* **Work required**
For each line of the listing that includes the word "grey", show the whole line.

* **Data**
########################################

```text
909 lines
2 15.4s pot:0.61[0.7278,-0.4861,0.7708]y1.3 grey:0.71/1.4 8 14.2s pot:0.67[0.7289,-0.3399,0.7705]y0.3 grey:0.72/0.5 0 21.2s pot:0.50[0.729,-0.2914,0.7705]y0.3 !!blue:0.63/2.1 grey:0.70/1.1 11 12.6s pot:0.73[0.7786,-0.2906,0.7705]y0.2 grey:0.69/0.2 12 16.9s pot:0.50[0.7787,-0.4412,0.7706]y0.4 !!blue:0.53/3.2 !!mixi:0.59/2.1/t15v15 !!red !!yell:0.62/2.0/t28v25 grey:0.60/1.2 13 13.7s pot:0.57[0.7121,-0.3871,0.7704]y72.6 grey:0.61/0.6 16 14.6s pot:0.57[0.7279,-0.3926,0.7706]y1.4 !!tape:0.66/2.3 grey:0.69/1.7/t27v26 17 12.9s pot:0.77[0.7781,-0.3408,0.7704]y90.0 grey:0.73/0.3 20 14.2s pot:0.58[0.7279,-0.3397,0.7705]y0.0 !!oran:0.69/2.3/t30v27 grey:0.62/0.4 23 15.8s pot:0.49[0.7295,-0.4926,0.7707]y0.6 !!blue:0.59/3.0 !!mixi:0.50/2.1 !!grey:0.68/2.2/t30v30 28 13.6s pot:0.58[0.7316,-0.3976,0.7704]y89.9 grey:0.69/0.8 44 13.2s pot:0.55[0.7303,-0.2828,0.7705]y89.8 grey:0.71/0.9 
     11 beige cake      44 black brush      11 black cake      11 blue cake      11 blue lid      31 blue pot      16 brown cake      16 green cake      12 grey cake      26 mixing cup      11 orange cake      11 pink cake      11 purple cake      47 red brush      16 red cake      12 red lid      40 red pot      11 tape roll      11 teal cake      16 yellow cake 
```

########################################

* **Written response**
2 15.4s pot:0.61[0.7278,-0.4861,0.7708]y1.3 grey:0.71/1.4 8 14.2s pot:0.67[0.7289,-0.3399,0.7705]y0.3 grey:0.72/0.5 0 21.2s pot:0.50[0.729,-0.2914,0.7705]y0.3 !!blue:0.63/2.1 grey:0.70/1.1 11 12.6s pot:0.73[0.7786,-0.2906,0.7705]y0.2 grey:0.69/0.2 12 16.9s pot:0.50[0.7787,-0.4412,0.7706]y0.4 !!blue:0.53/3.2 !!mixi:0.59/2.1/t15v15 !!red !!yell:0.62/2.0/t28v25 grey:0.60/1.2 13 13.7s pot:0.57[0.7121,-0.3871,0.7704]y72.6 grey:0.61/0.6 16 14.6s pot:0.57[0.7279,-0.3926,0.7706]y1.4 !!tape:0.66/2.3 grey:0.69/1.7/t27v26 17 12.9s pot:0.77[0.7781,-0.3408,0.7704]y90.0 grey:0.73/0.3 20 14.2s pot:0.58[0.7279,-0.3397,0.7705]y0.0 !!oran:0.69/2.3/t30v27 grey:0.62/0.4 23 15.8s pot:0.49[0.7295,-0.4926,0.7707]y0.6 !!blue:0.59/3.0 !!mixi:0.50/2.1 !!grey:0.68/2.2/t30v30 28 13.6s pot:0.58[0.7316,-0.3976,0.7704]y89.9 grey:0.69/0.8 44 13.2s pot:0.55[0.7303,-0.2828,0.7705]y89.8 grey:0.71/0.9 
     11 beige cake      44 black brush      11 black cake      11 blue cake      11 blue lid      31 blue pot      16 brown cake      16 green cake      12 grey cake      26 mixing cup      11 orange cake      11 pink cake      11 purple cake      47 red brush      16 red cake      12 red lid      40 red pot      11 tape roll      11 teal cake      16 yellow cake 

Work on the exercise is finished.